Home

Gerechtshof Arnhem-Leeuwarden, 25-09-2018, ECLI:NL:GHARL:2018:8474, 17/00994

Gerechtshof Arnhem-Leeuwarden, 25-09-2018, ECLI:NL:GHARL:2018:8474, 17/00994

Gegevens

Instantie
Gerechtshof Arnhem-Leeuwarden
Datum uitspraak
25 september 2018
Datum publicatie
9 oktober 2018
ECLI
ECLI:NL:GHARL:2018:8474
Zaaknummer
17/00994

Inhoudsindicatie

Wet Woz. Waardevaststelling kantoorpand.

Uitspraak

Locatie Arnhem

nummer 17/00994

uitspraakdatum: 25 september 2018

Uitspraak van de vijfde meervoudige belastingkamer

op het hoger beroep van

de heffingsambtenaar van GBLT gemeente- en waterschapsbelastingen (hierna: de heffingsambtenaar)
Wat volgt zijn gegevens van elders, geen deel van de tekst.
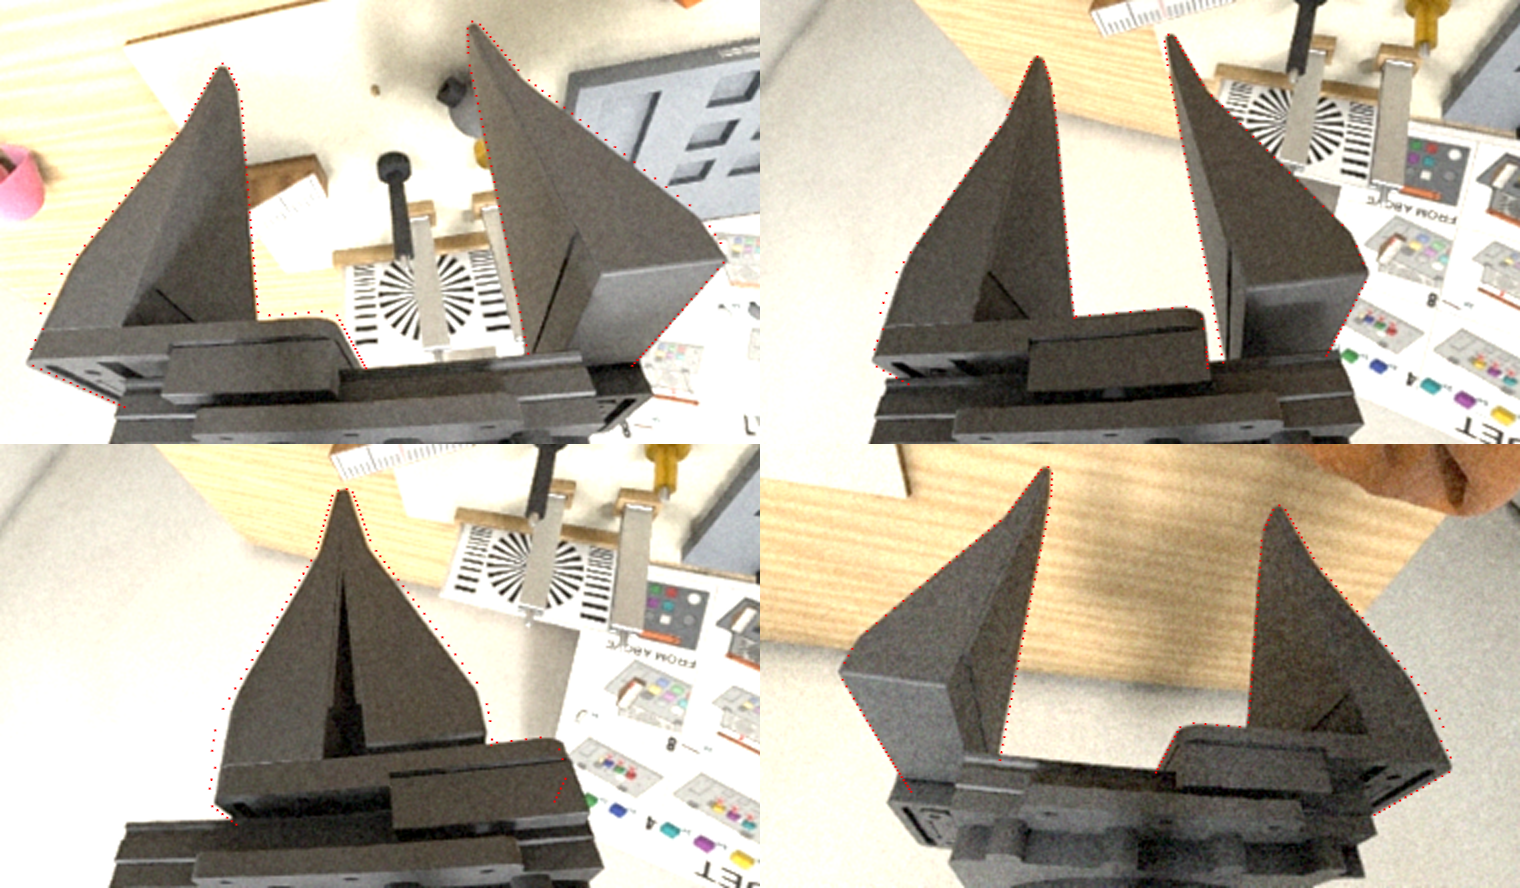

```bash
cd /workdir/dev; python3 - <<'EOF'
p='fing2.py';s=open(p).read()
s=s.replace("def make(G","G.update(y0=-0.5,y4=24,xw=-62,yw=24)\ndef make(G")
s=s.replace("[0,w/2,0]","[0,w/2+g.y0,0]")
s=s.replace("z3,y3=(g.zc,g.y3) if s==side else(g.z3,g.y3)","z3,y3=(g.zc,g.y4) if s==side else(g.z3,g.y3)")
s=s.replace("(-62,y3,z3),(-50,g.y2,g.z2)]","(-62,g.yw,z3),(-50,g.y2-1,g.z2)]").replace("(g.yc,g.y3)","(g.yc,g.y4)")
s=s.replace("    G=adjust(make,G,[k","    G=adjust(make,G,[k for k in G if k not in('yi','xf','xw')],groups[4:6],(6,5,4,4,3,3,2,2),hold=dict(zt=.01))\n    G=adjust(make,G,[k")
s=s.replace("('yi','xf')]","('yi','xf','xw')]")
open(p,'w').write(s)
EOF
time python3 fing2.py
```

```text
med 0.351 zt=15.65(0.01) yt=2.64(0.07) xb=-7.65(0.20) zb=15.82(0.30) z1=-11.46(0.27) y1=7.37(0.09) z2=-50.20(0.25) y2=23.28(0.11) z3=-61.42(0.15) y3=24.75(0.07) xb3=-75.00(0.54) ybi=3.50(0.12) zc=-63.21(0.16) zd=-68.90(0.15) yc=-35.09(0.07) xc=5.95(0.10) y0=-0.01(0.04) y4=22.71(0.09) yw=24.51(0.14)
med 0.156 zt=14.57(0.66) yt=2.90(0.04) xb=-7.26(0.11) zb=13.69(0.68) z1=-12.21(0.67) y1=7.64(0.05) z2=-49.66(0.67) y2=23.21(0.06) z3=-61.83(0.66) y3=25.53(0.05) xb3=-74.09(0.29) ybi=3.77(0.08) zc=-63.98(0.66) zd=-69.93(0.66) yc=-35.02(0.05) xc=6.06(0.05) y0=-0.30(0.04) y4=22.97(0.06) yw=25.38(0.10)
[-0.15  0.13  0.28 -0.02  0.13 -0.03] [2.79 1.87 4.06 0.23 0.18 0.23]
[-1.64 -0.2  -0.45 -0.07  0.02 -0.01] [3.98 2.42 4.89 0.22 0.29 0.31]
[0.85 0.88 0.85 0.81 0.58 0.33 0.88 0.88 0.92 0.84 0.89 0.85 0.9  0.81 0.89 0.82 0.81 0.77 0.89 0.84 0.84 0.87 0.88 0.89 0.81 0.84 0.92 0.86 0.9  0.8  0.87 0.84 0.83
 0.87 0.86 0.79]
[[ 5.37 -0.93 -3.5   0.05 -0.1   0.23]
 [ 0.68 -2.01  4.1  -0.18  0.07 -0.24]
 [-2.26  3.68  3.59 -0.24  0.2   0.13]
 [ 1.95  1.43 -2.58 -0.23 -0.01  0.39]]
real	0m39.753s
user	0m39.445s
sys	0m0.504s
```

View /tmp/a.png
tegen de uitspraak van de rechtbank Overijssel van 11 oktober 2017, nummer AWB 17/1020, in het geding tussen

[X] B.V. te [Z] (hierna: belanghebbende)

en de heffingsambtenaar

1 Ontstaan en loop van het geding

1.1.

De heffingsambtenaar heeft bij beschikking op grond van de Wet waardering onroerende zaken (hierna: de Wet WOZ) de waarde van de onroerende zaken [a-straat 1] te [A] , per waardepeildatum 1 januari 2015 en naar de toestand op die datum, voor het jaar 2016 vastgesteld op € 2.739.000. Tegelijk met deze beschikking heeft de heffingsambtenaar aan belanghebbende voor het belastingjaar 2016 een aanslag onroerendezaakbelasting (OZB) opgelegd van € 8.699,06.

1.2.

Op het bezwaarschrift van belanghebbende heeft de heffingsambtenaar bij in één geschrift vervatte uitspraken op bezwaar gegrond verklaard en de waarde van de onroerende zaak verminderd tot € 2.527.000. Tevens is de aanslag OZB dienovereenkomstig verlaagd. Daarnaast is een proceskostenvergoeding van € 492,00 toegekend.

1.3.

Belanghebbende is tegen die uitspraken in beroep gekomen bij de rechtbank Overijssel (hierna: de Rechtbank). De Rechtbank heeft het beroep gegrond verklaard, de uitspraak van de heffingsambtenaar vernietigd, de WOZ-beschikking verminderd tot een vastgestelde waarde van € 735.000, de aanslag OZB dienovereenkomstig verminderd, de heffingsambtenaar veroordeeld in de proceskosten tot een bedrag van € 2.563,00 en gelast dat de heffingsambtenaar het griffierecht van € 333,00 vergoedt.

1.4.

De heffingsambtenaar heeft tegen de uitspraak van de Rechtbank hoger beroep ingesteld.

1.5.

Het onderzoek ter zitting heeft plaatsgevonden op 15 juni 2018. Van de zitting is een proces-verbaal opgemaakt, dat aan deze uitspraak is gehecht.

2 Vaststaande feiten

Belanghebbende was eigenaar van de onroerende zaak [a-straat 1] te [A] (hierna: de onroerende zaak). Deze onroerende zaak betreft een kantoorpand, bouwjaar 1996, met een verhuurbare vloeroppervlakte (vvo) van 2.364 m2 De onroerende zaak heeft de beschikking over 64 parkeerplaatsen. Belanghebbende heeft de onroerende zaak op 4 maart 2016 verkocht voor € 735.000,00.

3 Geschil

In geschil is de waarde van de onroerende zaken per waardepeildatum 1 januari 2015.